Annuities are legally binding contracts entered into with an insurance company to earn an annual income after retirement.
At the start of the contract, you must deposit either a lump-sum payment or pay a succession of smaller payments that will accrue interest over time.
There are currently three types of annuities, each with its benefits that we will go into later:
- Fixed-rate annuities – Pay a guaranteed amount per your payment schedule.
- Variable-rate annuities – High-risk annuities that pay according to the success or failure of a mutual fund you choose at the beginning of the contract.
- Indexed annuities – A mixed-type annuity where a portion of your deposit is invested in an index.
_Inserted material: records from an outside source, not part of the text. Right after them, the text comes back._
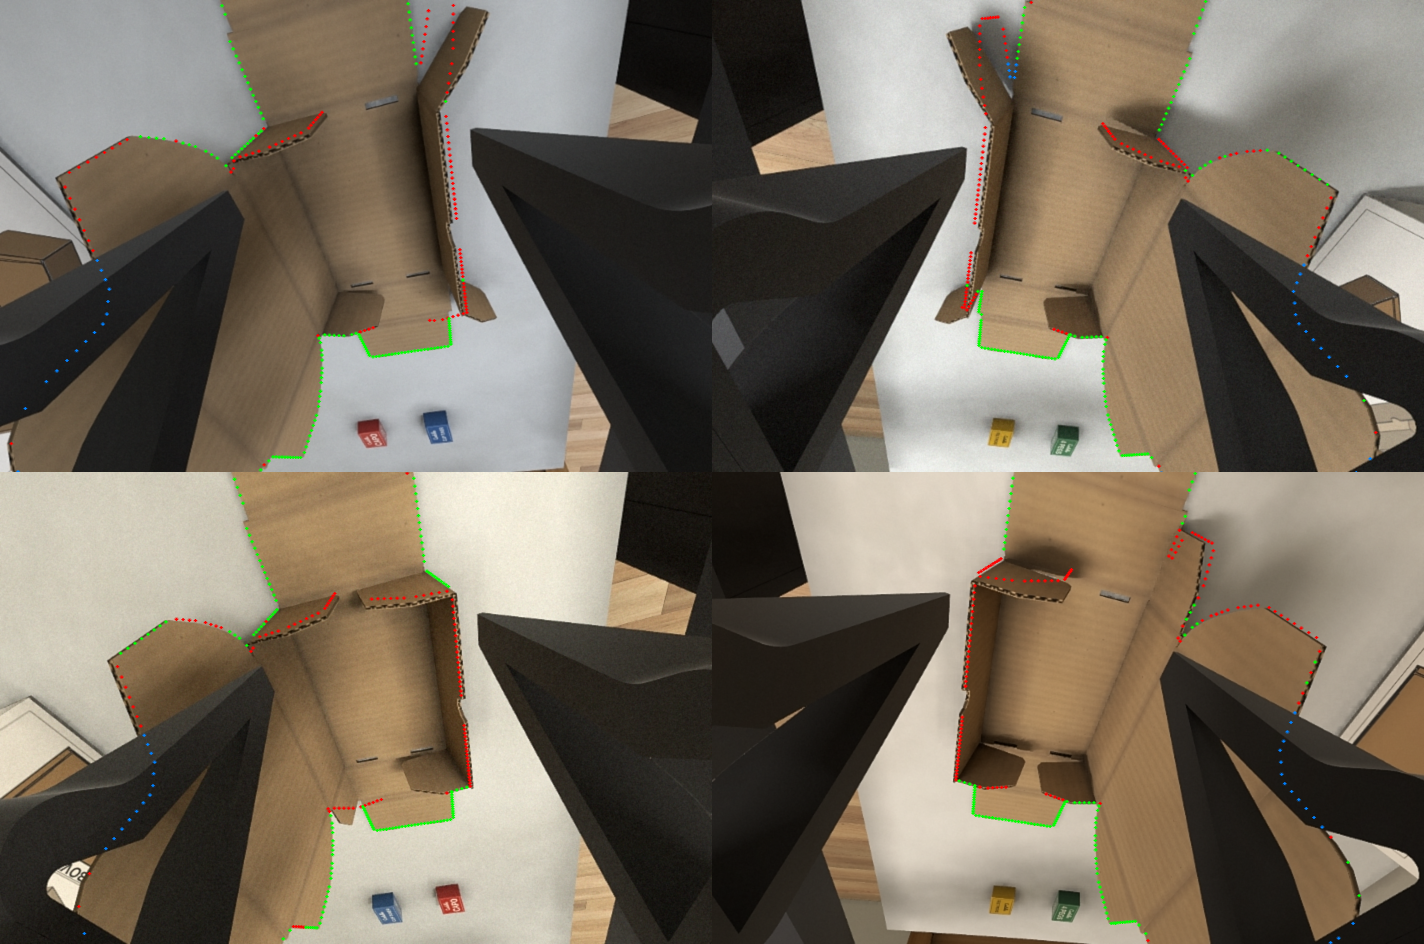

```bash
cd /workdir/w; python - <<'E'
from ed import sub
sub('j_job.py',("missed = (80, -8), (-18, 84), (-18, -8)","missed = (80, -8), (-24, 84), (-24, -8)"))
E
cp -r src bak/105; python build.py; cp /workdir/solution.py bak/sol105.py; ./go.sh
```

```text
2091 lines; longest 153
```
The rest is guaranteed as a payment.
Let’s take a deeper look at how annuities work and why you should consider one.
How Annuities Work
The whole point of an annuity is to create a secondary source of income after you retire by investing a sum of money into an insurance company.
Also, the company then uses your deposit as an investment that will accrue over time.
You will not be able to withdraw the final amount until after you turn 59 ½ years old.
Annuities are customizable depending on your needs:
- Enter into an annuity with a one-time lump-sum payment or you can make smaller payments over a set period.
- Choose when you want to begin receiving dividends from your annuity—either immediately after you turn 59 ½ or after a set date.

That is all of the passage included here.